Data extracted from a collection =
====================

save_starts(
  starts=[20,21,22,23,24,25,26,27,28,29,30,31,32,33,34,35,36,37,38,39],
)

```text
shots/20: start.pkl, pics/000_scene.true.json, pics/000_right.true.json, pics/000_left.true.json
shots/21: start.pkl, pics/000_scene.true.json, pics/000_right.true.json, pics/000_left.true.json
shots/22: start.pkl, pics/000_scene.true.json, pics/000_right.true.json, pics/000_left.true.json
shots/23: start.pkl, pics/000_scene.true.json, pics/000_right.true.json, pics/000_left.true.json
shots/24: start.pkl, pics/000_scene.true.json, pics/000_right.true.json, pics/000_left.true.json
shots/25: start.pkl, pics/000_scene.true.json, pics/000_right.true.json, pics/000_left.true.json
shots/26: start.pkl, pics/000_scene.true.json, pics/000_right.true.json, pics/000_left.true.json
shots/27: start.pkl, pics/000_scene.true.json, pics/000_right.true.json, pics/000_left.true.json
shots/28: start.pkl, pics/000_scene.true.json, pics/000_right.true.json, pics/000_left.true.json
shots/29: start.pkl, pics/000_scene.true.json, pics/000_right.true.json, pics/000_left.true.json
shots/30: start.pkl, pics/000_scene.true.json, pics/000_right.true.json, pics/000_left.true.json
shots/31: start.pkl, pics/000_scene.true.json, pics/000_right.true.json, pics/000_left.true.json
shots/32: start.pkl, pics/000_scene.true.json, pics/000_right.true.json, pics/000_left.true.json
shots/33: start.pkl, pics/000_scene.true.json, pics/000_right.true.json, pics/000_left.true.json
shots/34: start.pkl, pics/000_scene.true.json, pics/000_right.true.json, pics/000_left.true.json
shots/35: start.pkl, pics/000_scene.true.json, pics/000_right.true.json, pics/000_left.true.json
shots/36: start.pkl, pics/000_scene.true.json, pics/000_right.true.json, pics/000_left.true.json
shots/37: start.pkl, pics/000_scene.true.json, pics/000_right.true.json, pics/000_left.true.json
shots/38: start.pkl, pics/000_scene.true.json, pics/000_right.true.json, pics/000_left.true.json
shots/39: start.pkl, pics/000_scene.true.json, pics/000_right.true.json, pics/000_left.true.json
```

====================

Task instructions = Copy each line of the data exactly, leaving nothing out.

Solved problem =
save_starts(
  starts=[20,21,22,23,24,25,26,27,28,29,30,31,32,33,34,35,36,37,38,39],
)

```text
shots/20: start.pkl, pics/000_scene.true.json, pics/000_right.true.json, pics/000_left.true.json
shots/21: start.pkl, pics/000_scene.true.json, pics/000_right.true.json, pics/000_left.true.json
shots/22: start.pkl, pics/000_scene.true.json, pics/000_right.true.json, pics/000_left.true.json
shots/23: start.pkl, pics/000_scene.true.json, pics/000_right.true.json, pics/000_left.true.json
shots/24: start.pkl, pics/000_scene.true.json, pics/000_right.true.json, pics/000_left.true.json
shots/25: start.pkl, pics/000_scene.true.json, pics/000_right.true.json, pics/000_left.true.json
shots/26: start.pkl, pics/000_scene.true.json, pics/000_right.true.json, pics/000_left.true.json
shots/27: start.pkl, pics/000_scene.true.json, pics/000_right.true.json, pics/000_left.true.json
shots/28: start.pkl, pics/000_scene.true.json, pics/000_right.true.json, pics/000_left.true.json
shots/29: start.pkl, pics/000_scene.true.json, pics/000_right.true.json, pics/000_left.true.json
shots/30: start.pkl, pics/000_scene.true.json, pics/000_right.true.json, pics/000_left.true.json
shots/31: start.pkl, pics/000_scene.true.json, pics/000_right.true.json, pics/000_left.true.json
shots/32: start.pkl, pics/000_scene.true.json, pics/000_right.true.json, pics/000_left.true.json
shots/33: start.pkl, pics/000_scene.true.json, pics/000_right.true.json, pics/000_left.true.json
shots/34: start.pkl, pics/000_scene.true.json, pics/000_right.true.json, pics/000_left.true.json
shots/35: start.pkl, pics/000_scene.true.json, pics/000_right.true.json, pics/000_left.true.json
shots/36: start.pkl, pics/000_scene.true.json, pics/000_right.true.json, pics/000_left.true.json
shots/37: start.pkl, pics/000_scene.true.json, pics/000_right.true.json, pics/000_left.true.json
shots/38: start.pkl, pics/000_scene.true.json, pics/000_right.true.json, pics/000_left.true.json
shots/39: start.pkl, pics/000_scene.true.json, pics/000_right.true.json, pics/000_left.true.json
```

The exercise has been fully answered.